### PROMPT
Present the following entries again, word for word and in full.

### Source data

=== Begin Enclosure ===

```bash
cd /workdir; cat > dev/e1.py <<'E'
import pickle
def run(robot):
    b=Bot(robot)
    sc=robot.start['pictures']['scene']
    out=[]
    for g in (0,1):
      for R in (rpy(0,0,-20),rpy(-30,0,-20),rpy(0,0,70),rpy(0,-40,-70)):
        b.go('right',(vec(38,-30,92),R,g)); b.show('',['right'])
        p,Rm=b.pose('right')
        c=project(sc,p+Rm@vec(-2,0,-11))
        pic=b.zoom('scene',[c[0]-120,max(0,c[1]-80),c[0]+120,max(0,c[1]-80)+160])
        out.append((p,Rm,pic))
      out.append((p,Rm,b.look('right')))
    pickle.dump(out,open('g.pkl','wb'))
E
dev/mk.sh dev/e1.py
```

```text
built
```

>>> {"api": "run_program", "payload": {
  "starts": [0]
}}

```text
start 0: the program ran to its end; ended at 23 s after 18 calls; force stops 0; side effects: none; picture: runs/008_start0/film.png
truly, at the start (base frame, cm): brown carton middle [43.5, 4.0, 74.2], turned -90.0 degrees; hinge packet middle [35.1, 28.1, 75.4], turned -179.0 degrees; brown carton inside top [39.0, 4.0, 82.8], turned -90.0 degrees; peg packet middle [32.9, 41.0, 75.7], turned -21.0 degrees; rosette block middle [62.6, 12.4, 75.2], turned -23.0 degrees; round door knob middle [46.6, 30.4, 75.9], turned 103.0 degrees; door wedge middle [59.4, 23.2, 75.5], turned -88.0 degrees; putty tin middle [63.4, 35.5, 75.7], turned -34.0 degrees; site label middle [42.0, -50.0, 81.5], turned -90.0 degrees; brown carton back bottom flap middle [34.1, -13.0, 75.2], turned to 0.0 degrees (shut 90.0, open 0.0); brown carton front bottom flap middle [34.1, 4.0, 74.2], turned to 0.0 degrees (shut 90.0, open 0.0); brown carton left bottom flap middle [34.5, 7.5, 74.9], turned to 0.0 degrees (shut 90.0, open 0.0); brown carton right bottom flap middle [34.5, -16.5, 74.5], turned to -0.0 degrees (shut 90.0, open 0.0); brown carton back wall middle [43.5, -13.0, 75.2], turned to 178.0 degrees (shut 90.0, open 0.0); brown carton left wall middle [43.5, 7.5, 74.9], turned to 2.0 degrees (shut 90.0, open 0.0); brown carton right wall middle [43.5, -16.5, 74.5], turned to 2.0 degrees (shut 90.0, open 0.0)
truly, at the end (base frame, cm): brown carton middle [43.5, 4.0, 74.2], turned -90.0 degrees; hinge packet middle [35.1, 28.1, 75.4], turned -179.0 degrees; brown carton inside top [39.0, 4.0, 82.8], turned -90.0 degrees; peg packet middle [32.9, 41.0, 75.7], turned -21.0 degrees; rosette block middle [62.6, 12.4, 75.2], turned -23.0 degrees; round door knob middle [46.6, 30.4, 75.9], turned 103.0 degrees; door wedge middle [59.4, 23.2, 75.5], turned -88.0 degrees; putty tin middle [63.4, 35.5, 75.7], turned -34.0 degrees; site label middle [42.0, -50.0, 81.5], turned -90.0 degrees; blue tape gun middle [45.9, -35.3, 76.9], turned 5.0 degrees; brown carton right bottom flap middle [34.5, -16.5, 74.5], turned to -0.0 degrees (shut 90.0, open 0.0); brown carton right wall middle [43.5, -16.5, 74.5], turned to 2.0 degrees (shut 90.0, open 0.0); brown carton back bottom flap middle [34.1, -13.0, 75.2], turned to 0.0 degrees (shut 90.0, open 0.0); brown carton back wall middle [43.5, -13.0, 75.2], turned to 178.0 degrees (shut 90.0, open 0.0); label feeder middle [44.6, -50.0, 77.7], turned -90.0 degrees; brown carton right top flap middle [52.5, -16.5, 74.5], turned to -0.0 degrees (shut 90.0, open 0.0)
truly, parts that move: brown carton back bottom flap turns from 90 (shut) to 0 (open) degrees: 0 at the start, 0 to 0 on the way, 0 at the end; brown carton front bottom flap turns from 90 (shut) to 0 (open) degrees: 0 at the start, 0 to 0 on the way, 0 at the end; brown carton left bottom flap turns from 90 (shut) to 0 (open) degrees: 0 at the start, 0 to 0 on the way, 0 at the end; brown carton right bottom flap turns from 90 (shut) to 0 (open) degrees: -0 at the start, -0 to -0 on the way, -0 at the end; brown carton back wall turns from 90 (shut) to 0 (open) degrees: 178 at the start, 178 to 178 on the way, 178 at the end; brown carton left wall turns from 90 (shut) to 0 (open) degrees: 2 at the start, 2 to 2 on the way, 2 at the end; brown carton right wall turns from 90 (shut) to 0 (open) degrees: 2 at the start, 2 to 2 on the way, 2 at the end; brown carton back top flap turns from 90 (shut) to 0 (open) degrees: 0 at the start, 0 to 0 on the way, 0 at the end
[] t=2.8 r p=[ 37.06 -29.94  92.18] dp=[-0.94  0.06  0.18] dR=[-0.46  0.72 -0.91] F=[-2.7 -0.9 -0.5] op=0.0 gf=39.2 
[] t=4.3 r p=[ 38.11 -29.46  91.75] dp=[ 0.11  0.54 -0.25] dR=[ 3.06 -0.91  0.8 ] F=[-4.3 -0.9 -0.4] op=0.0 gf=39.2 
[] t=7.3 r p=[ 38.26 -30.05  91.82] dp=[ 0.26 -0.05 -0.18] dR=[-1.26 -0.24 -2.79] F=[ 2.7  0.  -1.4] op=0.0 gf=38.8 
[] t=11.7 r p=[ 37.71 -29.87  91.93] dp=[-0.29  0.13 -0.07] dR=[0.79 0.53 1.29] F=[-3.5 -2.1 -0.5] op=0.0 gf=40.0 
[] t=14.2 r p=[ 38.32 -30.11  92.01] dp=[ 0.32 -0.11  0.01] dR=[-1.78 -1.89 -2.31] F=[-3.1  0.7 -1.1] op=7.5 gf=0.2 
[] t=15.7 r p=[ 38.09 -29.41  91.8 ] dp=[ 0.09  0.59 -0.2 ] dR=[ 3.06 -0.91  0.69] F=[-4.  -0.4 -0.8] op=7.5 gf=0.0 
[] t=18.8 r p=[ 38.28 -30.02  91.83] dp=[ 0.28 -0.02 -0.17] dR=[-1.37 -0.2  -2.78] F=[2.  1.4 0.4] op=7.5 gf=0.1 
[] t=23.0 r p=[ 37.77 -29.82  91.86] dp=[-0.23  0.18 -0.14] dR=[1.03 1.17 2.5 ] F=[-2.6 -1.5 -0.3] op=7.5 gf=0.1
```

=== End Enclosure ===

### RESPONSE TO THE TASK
```bash
cd /workdir; cat > dev/e1.py <<'E'
import pickle
def run(robot):
    b=Bot(robot)
    sc=robot.start['pictures']['scene']
    out=[]
    for g in (0,1):
      for R in (rpy(0,0,-20),rpy(-30,0,-20),rpy(0,0,70),rpy(0,-40,-70)):
        b.go('right',(vec(38,-30,92),R,g)); b.show('',['right'])
        p,Rm=b.pose('right')
        c=project(sc,p+Rm@vec(-2,0,-11))
        pic=b.zoom('scene',[c[0]-120,max(0,c[1]-80),c[0]+120,max(0,c[1]-80)+160])
        out.append((p,Rm,pic))
      out.append((p,Rm,b.look('right')))
    pickle.dump(out,open('g.pkl','wb'))
E
dev/mk.sh dev/e1.py
```

```text
built
```

>>> {"api": "run_program", "payload": {
  "starts": [0]
}}

```text
start 0: the program ran to its end; ended at 23 s after 18 calls; force stops 0; side effects: none; picture: runs/008_start0/film.png
truly, at the start (base frame, cm): brown carton middle [43.5, 4.0, 74.2], turned -90.0 degrees; hinge packet middle [35.1, 28.1, 75.4], turned -179.0 degrees; brown carton inside top [39.0, 4.0, 82.8], turned -90.0 degrees; peg packet middle [32.9, 41.0, 75.7], turned -21.0 degrees; rosette block middle [62.6, 12.4, 75.2], turned -23.0 degrees; round door knob middle [46.6, 30.4, 75.9], turned 103.0 degrees; door wedge middle [59.4, 23.2, 75.5], turned -88.0 degrees; putty tin middle [63.4, 35.5, 75.7], turned -34.0 degrees; site label middle [42.0, -50.0, 81.5], turned -90.0 degrees; brown carton back bottom flap middle [34.1, -13.0, 75.2], turned to 0.0 degrees (shut 90.0, open 0.0); brown carton front bottom flap middle [34.1, 4.0, 74.2], turned to 0.0 degrees (shut 90.0, open 0.0); brown carton left bottom flap middle [34.5, 7.5, 74.9], turned to 0.0 degrees (shut 90.0, open 0.0); brown carton right bottom flap middle [34.5, -16.5, 74.5], turned to -0.0 degrees (shut 90.0, open 0.0); brown carton back wall middle [43.5, -13.0, 75.2], turned to 178.0 degrees (shut 90.0, open 0.0); brown carton left wall middle [43.5, 7.5, 74.9], turned to 2.0 degrees (shut 90.0, open 0.0); brown carton right wall middle [43.5, -16.5, 74.5], turned to 2.0 degrees (shut 90.0, open 0.0)
truly, at the end (base frame, cm): brown carton middle [43.5, 4.0, 74.2], turned -90.0 degrees; hinge packet middle [35.1, 28.1, 75.4], turned -179.0 degrees; brown carton inside top [39.0, 4.0, 82.8], turned -90.0 degrees; peg packet middle [32.9, 41.0, 75.7], turned -21.0 degrees; rosette block middle [62.6, 12.4, 75.2], turned -23.0 degrees; round door knob middle [46.6, 30.4, 75.9], turned 103.0 degrees; door wedge middle [59.4, 23.2, 75.5], turned -88.0 degrees; putty tin middle [63.4, 35.5, 75.7], turned -34.0 degrees; site label middle [42.0, -50.0, 81.5], turned -90.0 degrees; blue tape gun middle [45.9, -35.3, 76.9], turned 5.0 degrees; brown carton right bottom flap middle [34.5, -16.5, 74.5], turned to -0.0 degrees (shut 90.0, open 0.0); brown carton right wall middle [43.5, -16.5, 74.5], turned to 2.0 degrees (shut 90.0, open 0.0); brown carton back bottom flap middle [34.1, -13.0, 75.2], turned to 0.0 degrees (shut 90.0, open 0.0); brown carton back wall middle [43.5, -13.0, 75.2], turned to 178.0 degrees (shut 90.0, open 0.0); label feeder middle [44.6, -50.0, 77.7], turned -90.0 degrees; brown carton right top flap middle [52.5, -16.5, 74.5], turned to -0.0 degrees (shut 90.0, open 0.0)
truly, parts that move: brown carton back bottom flap turns from 90 (shut) to 0 (open) degrees: 0 at the start, 0 to 0 on the way, 0 at the end; brown carton front bottom flap turns from 90 (shut) to 0 (open) degrees: 0 at the start, 0 to 0 on the way, 0 at the end; brown carton left bottom flap turns from 90 (shut) to 0 (open) degrees: 0 at the start, 0 to 0 on the way, 0 at the end; brown carton right bottom flap turns from 90 (shut) to 0 (open) degrees: -0 at the start, -0 to -0 on the way, -0 at the end; brown carton back wall turns from 90 (shut) to 0 (open) degrees: 178 at the start, 178 to 178 on the way, 178 at the end; brown carton left wall turns from 90 (shut) to 0 (open) degrees: 2 at the start, 2 to 2 on the way, 2 at the end; brown carton right wall turns from 90 (shut) to 0 (open) degrees: 2 at the start, 2 to 2 on the way, 2 at the end; brown carton back top flap turns from 90 (shut) to 0 (open) degrees: 0 at the start, 0 to 0 on the way, 0 at the end
[] t=2.8 r p=[ 37.06 -29.94  92.18] dp=[-0.94  0.06  0.18] dR=[-0.46  0.72 -0.91] F=[-2.7 -0.9 -0.5] op=0.0 gf=39.2 
[] t=4.3 r p=[ 38.11 -29.46  91.75] dp=[ 0.11  0.54 -0.25] dR=[ 3.06 -0.91  0.8 ] F=[-4.3 -0.9 -0.4] op=0.0 gf=39.2 
[] t=7.3 r p=[ 38.26 -30.05  91.82] dp=[ 0.26 -0.05 -0.18] dR=[-1.26 -0.24 -2.79] F=[ 2.7  0.  -1.4] op=0.0 gf=38.8 
[] t=11.7 r p=[ 37.71 -29.87  91.93] dp=[-0.29  0.13 -0.07] dR=[0.79 0.53 1.29] F=[-3.5 -2.1 -0.5] op=0.0 gf=40.0 
[] t=14.2 r p=[ 38.32 -30.11  92.01] dp=[ 0.32 -0.11  0.01] dR=[-1.78 -1.89 -2.31] F=[-3.1  0.7 -1.1] op=7.5 gf=0.2 
[] t=15.7 r p=[ 38.09 -29.41  91.8 ] dp=[ 0.09  0.59 -0.2 ] dR=[ 3.06 -0.91  0.69] F=[-4.  -0.4 -0.8] op=7.5 gf=0.0 
[] t=18.8 r p=[ 38.28 -30.02  91.83] dp=[ 0.28 -0.02 -0.17] dR=[-1.37 -0.2  -2.78] F=[2.  1.4 0.4] op=7.5 gf=0.1 
[] t=23.0 r p=[ 37.77 -29.82  91.86] dp=[-0.23  0.18 -0.14] dR=[1.03 1.17 2.5 ] F=[-2.6 -1.5 -0.3] op=7.5 gf=0.1
```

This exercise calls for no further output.